This story caught my eye on the
Oklahoma KSBI-TV site
Interactive Fiction Comes of Age
Before there was Doom or Grand Theft Auto, there was a computer adventure game called Zork.
Released by Infocom in 1980 to huge success, it had no motion-captured action figures and no fully rendered 3-D environments. In fact, it had no graphics at all; it was simply text.
These text-adventure games became known as interactive fiction (IF), drawing record numbers of readers and pushing sales figures for Infocom into the millions.
Die-hard fans compared Zork to reading Tolkien's "Lord of the Rings" for the first time, with a twist. You could be transported to a mystical world and caught up in a powerful and addictive story with one key difference: you were the main character and you controlled the story.
Now, 25 years after Zork first appeared, one entrepreneur is using today's technology to reinvent the unique genre of interactive fiction.
An original Zork fan, Howard Sherman founded Malinche Entertainment in 2002 with the goal of introducing interactive fiction to a new generation of fans.

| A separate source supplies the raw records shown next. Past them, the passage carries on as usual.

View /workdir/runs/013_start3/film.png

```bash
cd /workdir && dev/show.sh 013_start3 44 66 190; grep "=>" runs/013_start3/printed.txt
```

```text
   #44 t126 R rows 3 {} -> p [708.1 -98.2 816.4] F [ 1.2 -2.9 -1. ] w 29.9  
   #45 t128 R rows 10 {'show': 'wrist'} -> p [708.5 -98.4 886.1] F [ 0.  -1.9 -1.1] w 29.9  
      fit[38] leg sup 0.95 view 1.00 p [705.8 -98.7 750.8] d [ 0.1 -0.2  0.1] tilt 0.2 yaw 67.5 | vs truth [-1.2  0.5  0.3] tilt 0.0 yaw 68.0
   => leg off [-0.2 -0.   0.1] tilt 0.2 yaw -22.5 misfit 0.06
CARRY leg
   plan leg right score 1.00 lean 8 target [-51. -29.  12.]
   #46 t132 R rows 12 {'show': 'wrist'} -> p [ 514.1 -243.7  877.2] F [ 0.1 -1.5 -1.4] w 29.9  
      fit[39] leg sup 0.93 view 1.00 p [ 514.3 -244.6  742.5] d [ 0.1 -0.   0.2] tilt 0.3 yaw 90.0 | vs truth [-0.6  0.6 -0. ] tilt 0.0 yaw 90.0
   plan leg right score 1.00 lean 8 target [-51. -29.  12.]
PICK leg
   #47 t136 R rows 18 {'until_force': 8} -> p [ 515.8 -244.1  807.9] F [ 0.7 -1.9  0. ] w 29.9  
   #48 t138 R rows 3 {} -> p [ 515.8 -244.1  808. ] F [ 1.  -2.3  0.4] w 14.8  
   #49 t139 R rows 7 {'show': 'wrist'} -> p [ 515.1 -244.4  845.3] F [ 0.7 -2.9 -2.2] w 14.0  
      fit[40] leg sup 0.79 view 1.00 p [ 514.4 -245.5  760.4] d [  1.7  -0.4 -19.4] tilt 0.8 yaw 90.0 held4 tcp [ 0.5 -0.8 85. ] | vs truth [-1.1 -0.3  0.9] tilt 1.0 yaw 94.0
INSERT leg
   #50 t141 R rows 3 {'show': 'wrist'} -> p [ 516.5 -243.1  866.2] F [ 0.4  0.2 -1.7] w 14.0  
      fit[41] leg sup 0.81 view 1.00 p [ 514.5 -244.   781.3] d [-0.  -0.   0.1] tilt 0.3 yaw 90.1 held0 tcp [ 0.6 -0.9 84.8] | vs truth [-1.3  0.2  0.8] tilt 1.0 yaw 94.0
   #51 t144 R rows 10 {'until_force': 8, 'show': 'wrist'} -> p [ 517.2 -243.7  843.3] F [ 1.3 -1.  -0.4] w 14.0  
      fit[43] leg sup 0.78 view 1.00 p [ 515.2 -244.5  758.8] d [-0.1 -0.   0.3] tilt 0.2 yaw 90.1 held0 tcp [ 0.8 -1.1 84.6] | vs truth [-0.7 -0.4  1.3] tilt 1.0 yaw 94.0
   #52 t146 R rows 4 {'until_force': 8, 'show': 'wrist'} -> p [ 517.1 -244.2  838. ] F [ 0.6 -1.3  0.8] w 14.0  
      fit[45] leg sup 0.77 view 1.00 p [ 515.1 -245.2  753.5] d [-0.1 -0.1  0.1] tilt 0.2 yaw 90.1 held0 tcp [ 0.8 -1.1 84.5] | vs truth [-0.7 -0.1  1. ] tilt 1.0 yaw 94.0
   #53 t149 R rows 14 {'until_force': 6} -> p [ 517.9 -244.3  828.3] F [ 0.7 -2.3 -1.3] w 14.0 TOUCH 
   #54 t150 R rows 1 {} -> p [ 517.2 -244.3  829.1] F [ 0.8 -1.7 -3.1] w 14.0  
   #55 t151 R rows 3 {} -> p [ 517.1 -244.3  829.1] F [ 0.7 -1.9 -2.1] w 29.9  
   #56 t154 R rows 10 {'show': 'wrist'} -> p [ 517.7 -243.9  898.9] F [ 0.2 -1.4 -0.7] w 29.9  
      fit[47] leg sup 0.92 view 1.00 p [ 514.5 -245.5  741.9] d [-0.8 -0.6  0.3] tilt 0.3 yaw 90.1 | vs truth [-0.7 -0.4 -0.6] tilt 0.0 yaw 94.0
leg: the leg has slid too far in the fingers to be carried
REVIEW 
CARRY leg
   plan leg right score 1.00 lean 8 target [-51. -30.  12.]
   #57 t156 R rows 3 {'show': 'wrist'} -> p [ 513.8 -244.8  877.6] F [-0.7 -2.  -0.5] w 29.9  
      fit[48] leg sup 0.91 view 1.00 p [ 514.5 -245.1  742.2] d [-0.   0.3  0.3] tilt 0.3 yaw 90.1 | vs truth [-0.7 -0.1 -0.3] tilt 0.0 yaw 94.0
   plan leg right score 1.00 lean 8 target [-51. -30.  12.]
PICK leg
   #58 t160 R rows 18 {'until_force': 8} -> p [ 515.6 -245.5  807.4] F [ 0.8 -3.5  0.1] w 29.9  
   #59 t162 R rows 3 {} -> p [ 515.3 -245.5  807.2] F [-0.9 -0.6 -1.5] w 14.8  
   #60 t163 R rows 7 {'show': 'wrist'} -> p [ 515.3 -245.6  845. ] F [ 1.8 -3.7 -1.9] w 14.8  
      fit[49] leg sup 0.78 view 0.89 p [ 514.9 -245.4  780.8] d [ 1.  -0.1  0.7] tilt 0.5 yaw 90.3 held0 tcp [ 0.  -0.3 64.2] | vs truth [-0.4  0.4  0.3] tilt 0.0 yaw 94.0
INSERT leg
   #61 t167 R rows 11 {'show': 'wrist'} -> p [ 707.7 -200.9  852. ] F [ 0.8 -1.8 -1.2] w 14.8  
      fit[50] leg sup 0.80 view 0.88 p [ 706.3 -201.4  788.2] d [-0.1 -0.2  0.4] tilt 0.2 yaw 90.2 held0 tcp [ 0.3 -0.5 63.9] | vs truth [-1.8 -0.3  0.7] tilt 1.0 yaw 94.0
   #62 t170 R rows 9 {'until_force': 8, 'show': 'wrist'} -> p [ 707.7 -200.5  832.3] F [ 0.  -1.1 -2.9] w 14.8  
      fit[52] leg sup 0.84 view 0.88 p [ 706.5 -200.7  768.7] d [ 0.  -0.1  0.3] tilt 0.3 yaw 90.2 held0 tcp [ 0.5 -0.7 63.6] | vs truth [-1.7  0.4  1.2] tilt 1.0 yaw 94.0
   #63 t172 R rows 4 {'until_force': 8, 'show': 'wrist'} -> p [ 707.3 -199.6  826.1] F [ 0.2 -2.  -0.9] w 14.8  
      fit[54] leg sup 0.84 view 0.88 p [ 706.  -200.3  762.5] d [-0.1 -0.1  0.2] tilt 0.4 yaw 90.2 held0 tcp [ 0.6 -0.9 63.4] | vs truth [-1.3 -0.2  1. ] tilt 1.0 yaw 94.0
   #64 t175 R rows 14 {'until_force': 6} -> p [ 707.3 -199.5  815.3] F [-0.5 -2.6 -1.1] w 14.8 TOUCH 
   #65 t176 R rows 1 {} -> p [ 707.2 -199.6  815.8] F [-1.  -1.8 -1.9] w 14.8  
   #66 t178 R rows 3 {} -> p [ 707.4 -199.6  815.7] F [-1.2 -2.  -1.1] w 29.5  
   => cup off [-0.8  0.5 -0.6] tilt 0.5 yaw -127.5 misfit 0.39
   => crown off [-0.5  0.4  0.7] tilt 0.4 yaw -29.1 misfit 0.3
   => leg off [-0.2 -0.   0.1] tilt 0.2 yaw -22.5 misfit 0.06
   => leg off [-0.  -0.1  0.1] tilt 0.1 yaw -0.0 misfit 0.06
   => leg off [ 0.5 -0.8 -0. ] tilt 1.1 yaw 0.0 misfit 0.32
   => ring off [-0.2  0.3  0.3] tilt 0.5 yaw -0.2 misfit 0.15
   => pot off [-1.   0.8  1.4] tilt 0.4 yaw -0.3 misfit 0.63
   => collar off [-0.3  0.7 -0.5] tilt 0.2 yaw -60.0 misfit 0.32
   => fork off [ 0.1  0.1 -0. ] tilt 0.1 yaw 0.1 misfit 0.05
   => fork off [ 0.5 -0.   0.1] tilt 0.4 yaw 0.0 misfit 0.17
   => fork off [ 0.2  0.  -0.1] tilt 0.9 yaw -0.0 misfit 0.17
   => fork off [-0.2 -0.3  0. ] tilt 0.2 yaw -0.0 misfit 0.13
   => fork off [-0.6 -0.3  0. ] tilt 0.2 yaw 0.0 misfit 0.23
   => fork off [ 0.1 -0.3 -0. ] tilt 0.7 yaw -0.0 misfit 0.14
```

Sherman's first three interactive fiction titles have sold more than 100,000 copies and he anticipates that sales of his latest horror fiction title, "The First Mile" (Malinche Entertainment, July 2005, $9.95-$29.95), will exceed all three previous titles for one important reason: on July 15, "The First Mile" is available for download by anyone with an iPod. Readers can also access Malinche titles with a personal computer, laptop, PocketPC or PalmOS handheld, and selected cell phone models.